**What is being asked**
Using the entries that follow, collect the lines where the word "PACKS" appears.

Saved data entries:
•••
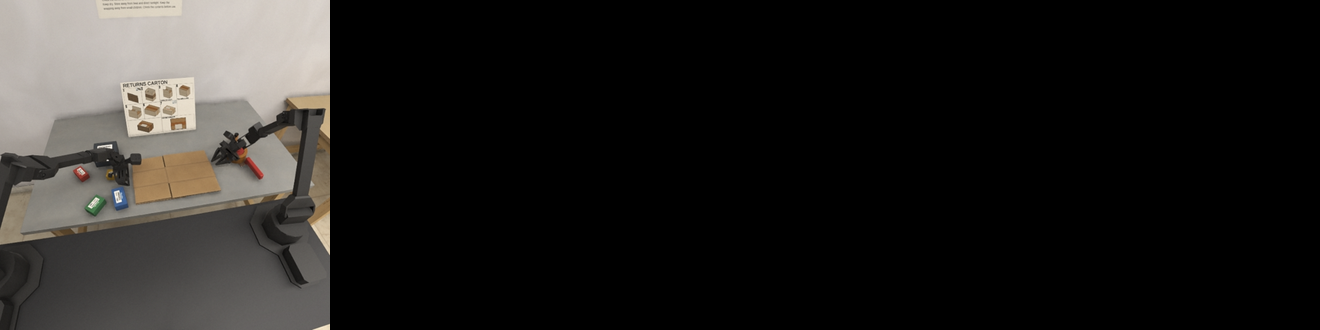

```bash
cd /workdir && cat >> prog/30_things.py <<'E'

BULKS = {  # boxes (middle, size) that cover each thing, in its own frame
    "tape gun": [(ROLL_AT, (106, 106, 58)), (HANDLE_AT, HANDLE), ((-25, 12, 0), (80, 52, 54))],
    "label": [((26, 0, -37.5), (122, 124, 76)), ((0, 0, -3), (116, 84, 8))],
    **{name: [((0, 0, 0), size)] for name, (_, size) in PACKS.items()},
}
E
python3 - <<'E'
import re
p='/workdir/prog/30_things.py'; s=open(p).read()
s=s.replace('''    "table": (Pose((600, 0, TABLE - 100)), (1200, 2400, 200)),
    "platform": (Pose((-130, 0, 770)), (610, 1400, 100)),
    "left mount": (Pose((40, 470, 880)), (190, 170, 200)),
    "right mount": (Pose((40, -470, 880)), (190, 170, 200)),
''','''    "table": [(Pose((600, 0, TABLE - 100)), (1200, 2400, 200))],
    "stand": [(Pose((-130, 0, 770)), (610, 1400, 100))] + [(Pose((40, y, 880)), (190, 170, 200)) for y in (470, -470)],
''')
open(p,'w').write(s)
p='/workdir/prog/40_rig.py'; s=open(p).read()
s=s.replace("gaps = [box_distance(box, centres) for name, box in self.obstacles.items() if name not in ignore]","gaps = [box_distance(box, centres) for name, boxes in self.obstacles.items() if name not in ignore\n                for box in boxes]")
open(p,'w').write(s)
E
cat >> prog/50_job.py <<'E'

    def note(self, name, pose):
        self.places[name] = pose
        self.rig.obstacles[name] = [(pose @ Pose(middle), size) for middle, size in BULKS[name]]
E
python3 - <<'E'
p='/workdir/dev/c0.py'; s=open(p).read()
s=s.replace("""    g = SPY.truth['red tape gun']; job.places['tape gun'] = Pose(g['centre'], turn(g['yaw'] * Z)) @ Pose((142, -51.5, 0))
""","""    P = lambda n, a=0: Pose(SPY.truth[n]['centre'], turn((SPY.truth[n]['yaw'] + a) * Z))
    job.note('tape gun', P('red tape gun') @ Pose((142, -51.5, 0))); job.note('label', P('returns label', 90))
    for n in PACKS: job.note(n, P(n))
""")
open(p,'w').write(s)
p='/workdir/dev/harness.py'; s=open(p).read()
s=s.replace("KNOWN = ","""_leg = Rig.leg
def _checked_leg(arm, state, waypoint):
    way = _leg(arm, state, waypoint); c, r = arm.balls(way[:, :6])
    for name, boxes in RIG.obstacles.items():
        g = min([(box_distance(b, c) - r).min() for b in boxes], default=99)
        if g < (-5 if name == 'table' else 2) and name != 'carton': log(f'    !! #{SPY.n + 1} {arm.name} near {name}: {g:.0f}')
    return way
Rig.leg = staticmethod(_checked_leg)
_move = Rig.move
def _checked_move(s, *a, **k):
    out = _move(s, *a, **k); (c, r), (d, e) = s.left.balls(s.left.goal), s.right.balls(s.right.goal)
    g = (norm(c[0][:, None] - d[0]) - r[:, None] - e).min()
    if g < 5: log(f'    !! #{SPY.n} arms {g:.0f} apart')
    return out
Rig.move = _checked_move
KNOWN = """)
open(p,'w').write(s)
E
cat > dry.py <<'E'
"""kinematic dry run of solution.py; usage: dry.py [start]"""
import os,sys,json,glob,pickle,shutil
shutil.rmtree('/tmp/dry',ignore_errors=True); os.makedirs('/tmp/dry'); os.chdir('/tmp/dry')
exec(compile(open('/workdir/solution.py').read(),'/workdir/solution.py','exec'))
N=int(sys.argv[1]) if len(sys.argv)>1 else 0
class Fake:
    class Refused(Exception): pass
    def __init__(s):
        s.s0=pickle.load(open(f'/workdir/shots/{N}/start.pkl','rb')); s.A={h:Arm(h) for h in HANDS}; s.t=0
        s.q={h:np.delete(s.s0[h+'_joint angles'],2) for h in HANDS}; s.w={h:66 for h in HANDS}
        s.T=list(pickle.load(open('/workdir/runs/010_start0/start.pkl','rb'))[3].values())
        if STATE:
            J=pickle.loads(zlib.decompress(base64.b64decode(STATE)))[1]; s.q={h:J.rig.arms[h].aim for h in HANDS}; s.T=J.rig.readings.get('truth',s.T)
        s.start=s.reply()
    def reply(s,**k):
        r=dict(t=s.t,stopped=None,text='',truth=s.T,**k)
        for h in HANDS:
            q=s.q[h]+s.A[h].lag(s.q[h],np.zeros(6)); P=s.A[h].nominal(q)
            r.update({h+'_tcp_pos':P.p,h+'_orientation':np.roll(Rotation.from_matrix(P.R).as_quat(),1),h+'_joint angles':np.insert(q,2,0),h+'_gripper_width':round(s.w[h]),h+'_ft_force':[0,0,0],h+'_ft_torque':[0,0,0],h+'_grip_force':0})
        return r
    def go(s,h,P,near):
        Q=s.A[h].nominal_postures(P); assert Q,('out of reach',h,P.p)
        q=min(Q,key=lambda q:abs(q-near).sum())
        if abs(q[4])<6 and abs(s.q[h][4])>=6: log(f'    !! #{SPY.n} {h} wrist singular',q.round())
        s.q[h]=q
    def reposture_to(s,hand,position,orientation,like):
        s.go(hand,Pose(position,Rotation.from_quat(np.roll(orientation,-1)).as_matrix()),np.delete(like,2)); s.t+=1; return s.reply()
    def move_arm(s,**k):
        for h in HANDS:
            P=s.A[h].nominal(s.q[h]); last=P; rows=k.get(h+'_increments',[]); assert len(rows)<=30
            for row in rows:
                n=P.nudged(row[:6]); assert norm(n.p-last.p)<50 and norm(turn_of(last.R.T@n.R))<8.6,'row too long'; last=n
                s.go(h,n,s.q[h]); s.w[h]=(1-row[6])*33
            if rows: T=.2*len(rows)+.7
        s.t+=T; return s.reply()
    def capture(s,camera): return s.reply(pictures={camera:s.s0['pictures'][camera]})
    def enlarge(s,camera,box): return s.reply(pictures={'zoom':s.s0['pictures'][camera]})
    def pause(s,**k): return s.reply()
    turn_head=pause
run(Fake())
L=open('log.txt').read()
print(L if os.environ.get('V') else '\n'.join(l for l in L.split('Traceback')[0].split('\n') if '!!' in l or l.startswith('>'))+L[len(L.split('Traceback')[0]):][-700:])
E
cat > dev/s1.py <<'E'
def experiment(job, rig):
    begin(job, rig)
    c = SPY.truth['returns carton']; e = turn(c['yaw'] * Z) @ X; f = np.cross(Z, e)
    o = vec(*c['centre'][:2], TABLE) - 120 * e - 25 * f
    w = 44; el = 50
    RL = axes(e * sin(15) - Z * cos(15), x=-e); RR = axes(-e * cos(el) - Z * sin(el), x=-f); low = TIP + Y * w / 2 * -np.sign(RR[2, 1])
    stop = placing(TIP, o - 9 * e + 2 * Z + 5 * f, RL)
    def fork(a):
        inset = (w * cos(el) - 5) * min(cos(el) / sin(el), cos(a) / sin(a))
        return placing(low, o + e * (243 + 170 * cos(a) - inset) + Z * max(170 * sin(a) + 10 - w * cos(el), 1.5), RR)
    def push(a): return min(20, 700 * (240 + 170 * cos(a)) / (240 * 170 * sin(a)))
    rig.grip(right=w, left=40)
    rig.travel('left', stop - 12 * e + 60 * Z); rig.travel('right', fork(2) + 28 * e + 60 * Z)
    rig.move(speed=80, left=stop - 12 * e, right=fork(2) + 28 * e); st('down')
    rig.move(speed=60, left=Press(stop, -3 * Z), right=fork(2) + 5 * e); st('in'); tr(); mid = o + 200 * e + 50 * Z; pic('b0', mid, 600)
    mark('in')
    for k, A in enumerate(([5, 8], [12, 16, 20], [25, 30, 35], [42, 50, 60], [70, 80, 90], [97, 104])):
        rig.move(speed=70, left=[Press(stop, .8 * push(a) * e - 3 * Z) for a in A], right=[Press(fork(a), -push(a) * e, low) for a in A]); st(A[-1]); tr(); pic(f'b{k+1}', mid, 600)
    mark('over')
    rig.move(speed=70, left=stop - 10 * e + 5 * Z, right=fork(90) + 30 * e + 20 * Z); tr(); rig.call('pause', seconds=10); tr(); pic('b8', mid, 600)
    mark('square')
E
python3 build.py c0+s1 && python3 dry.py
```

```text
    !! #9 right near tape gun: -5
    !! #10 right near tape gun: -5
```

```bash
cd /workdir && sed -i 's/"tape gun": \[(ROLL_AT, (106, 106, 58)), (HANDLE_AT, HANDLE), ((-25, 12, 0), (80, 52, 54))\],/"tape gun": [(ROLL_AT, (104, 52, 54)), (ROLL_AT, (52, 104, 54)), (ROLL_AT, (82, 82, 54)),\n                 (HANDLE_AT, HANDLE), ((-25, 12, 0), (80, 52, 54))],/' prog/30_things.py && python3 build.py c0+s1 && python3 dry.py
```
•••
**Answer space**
    **{name: [((0, 0, 0), size)] for name, (_, size) in PACKS.items()},
    for n in PACKS: job.note(n, P(n))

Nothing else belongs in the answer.